I’ve come to believe that VR’s core value proposition is distraction-free immersion. Undivided attention has become the rarest and most ephemeral commodity in the workplace, and that’s only exacerbated by digitally-dominant remote work. VR can potentially be a mechanism to regain focus in training, in workshops, in meetings, and to overcome the tyranny of notifications and open tabs7. I suspect that VR might eventually supplant video calls, because it facilitates undivided attention and lessens some of the self presentation challenges of video calls.
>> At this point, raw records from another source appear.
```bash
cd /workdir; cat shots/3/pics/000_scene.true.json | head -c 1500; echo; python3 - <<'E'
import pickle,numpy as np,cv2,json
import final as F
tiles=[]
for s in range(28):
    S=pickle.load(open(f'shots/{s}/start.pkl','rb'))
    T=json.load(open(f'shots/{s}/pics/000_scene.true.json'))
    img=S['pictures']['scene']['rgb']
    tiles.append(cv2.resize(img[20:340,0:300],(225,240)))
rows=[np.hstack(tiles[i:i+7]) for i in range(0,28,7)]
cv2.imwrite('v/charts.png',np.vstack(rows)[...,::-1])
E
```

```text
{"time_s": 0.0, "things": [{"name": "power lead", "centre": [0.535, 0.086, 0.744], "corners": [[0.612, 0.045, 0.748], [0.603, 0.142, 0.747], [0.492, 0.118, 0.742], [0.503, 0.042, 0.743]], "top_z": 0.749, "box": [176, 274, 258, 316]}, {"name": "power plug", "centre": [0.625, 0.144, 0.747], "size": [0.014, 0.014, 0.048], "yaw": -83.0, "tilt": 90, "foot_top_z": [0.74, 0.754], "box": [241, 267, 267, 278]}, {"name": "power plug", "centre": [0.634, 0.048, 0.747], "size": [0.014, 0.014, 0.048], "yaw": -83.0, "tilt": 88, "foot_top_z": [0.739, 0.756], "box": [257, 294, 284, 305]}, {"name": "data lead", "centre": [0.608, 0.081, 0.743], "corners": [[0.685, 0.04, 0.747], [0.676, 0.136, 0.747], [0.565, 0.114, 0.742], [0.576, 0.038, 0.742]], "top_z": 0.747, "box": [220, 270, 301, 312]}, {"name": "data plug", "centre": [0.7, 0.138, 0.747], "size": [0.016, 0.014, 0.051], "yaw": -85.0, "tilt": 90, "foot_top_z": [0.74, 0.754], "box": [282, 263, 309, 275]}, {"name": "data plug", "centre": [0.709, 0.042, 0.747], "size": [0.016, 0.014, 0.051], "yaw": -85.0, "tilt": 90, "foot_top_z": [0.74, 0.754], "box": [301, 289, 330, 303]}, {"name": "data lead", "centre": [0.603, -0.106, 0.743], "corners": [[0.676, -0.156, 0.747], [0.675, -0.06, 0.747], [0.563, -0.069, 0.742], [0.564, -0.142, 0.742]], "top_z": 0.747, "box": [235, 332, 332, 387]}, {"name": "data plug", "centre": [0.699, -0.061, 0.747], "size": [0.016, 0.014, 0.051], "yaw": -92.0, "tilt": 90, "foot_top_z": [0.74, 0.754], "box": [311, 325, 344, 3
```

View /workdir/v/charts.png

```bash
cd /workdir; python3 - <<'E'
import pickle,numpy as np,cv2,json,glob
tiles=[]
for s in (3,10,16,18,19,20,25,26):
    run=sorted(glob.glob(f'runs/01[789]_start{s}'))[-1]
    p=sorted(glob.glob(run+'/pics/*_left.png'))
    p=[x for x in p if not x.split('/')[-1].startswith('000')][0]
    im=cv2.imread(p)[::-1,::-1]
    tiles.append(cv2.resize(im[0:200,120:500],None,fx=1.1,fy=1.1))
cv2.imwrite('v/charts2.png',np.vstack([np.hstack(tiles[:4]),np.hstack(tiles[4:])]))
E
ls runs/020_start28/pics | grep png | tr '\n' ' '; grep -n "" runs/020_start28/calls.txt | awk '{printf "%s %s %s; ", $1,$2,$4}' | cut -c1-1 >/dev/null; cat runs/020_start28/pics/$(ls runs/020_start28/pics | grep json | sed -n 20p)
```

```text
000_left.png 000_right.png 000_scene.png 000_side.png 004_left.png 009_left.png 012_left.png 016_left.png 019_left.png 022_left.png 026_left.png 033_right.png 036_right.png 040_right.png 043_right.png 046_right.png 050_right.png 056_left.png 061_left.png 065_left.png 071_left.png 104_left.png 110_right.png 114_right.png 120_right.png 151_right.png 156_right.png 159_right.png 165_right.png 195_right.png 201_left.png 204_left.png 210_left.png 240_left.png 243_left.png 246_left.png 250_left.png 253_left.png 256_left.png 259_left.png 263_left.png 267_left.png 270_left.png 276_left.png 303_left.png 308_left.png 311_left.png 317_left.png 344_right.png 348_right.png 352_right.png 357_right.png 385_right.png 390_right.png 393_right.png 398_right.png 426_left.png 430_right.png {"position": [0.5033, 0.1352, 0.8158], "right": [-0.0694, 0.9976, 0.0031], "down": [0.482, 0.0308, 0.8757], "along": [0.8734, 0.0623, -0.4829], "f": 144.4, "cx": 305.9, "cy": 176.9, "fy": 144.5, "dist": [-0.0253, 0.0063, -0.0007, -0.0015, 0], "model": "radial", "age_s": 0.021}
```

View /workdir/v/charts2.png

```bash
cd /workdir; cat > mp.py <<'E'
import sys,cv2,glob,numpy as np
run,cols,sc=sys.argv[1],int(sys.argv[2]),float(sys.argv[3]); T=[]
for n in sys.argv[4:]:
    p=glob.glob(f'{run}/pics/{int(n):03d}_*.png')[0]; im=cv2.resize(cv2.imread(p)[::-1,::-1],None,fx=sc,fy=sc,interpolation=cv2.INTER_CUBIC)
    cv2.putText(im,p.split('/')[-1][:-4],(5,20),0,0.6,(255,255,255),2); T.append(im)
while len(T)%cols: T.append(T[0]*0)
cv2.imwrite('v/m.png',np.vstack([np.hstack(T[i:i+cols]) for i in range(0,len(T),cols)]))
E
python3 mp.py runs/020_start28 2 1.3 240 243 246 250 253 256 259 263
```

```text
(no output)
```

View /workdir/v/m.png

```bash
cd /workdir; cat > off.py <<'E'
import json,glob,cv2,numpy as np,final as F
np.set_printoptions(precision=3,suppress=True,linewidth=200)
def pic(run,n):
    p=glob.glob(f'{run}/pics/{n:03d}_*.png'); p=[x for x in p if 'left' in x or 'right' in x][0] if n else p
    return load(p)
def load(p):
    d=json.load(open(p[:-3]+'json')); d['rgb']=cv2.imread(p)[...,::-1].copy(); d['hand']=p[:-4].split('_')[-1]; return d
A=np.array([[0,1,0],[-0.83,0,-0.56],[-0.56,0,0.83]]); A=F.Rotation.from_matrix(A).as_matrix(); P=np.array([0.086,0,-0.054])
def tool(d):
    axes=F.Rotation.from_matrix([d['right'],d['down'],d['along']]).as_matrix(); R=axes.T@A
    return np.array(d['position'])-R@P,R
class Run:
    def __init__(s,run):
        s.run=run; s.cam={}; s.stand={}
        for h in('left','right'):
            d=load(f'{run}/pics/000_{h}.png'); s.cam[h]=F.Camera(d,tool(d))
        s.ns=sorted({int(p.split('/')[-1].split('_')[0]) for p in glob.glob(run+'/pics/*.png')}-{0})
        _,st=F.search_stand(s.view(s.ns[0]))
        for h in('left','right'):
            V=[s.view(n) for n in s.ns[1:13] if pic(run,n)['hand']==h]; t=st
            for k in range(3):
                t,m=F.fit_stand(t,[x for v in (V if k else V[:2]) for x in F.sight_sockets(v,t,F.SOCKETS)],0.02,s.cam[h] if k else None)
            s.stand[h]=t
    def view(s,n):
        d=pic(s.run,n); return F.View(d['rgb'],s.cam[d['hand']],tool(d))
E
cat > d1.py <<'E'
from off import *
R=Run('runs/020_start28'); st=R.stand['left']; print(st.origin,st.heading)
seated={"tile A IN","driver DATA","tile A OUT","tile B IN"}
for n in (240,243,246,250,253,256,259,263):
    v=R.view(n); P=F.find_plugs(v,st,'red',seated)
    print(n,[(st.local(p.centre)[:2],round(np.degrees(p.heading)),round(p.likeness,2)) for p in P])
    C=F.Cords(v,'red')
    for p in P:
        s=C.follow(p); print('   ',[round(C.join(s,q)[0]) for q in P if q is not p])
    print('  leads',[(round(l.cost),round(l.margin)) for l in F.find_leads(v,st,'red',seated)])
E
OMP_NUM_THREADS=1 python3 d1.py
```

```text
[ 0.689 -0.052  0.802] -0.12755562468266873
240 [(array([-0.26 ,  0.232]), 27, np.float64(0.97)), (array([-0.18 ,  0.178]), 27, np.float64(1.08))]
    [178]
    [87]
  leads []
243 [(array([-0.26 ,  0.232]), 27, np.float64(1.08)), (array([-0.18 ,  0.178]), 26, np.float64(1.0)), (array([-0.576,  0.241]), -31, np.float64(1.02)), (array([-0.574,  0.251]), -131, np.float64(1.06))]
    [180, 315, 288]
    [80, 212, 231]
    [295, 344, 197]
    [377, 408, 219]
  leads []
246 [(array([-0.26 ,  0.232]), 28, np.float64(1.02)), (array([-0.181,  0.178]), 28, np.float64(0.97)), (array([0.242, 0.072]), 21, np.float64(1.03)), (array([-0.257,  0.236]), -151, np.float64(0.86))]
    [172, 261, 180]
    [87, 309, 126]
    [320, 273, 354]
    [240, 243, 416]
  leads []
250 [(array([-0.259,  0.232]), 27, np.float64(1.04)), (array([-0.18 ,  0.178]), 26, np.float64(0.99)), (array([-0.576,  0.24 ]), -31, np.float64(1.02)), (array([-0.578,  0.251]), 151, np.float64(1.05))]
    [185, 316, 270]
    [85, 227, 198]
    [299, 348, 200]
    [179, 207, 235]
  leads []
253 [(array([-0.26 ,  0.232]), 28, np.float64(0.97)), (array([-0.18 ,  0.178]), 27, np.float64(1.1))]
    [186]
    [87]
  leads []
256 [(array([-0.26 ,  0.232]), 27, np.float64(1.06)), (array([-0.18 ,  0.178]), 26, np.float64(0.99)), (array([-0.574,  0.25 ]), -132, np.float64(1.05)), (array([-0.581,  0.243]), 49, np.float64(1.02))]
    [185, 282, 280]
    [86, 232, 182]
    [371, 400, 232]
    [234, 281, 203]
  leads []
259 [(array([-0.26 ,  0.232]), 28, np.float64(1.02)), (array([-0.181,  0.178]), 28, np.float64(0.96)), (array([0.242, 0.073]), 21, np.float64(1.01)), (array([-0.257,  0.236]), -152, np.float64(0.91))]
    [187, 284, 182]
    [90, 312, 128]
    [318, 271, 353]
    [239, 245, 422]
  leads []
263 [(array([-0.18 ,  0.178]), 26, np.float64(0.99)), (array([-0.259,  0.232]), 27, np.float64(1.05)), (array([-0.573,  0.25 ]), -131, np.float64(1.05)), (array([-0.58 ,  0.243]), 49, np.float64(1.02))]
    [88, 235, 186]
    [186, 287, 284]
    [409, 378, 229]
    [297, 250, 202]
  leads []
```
I’m less confident that VR can help with the synchrony and social support challenges, but if the technology improves enough (especially graphics and haptics), maybe VR could deliver mutual awareness and synchrony so we can take advantage of social brawn even when working remotely. And then we just need to figure out how to be disciplined about taking breaks.
Thanks for reading the first issue of the Workomics newsletter. I’d really love feedback on what you found it useful and interesting. Are there other topics you would be like to read about? If you know someone else who might appreciate the newsletter, I’d be grateful if you shared.
Wishing you all zest and ambition for the month ahead.
Yours,
S.
They were quiet! They sat still! They ate all their food without complaint! Then after they finished eating, they sat quietly reading books while the adults finished. I don’t even know how it happened, but I suspect witchcraft.
It’s called the Design Thinking Zeal and it’s absolutely lovely. If you’re at all interested in human-centred design, you should consider joining.
I’m very grateful for Dr. Cohen’s generosity in follow-up email correspondence with me, which provided a lot of helpful food for thought. An extended version of the webinar I attended is online.
Tsedal Neeley talks about the concepts of mutual awareness and lean vs. rich media as they relate to remote collaboration in her book Remote Work Revolution.
A recent working paper shows that time in meetings decreased 11% during lockdown, while the number of internal emails increased. I think that speaks to the additional work to create context for colleagues.
The Microsoft headsets are actually augmented reality (AR). In AR, virtual elements get overlaid over the real world, whereas in VR, you are fully immersed in an entirely virtual world. I think the technology advances in AR should cross-pollinate to VR, but I don’t think people or organizations will adopt AR and VR in the same ways or for the same reasons.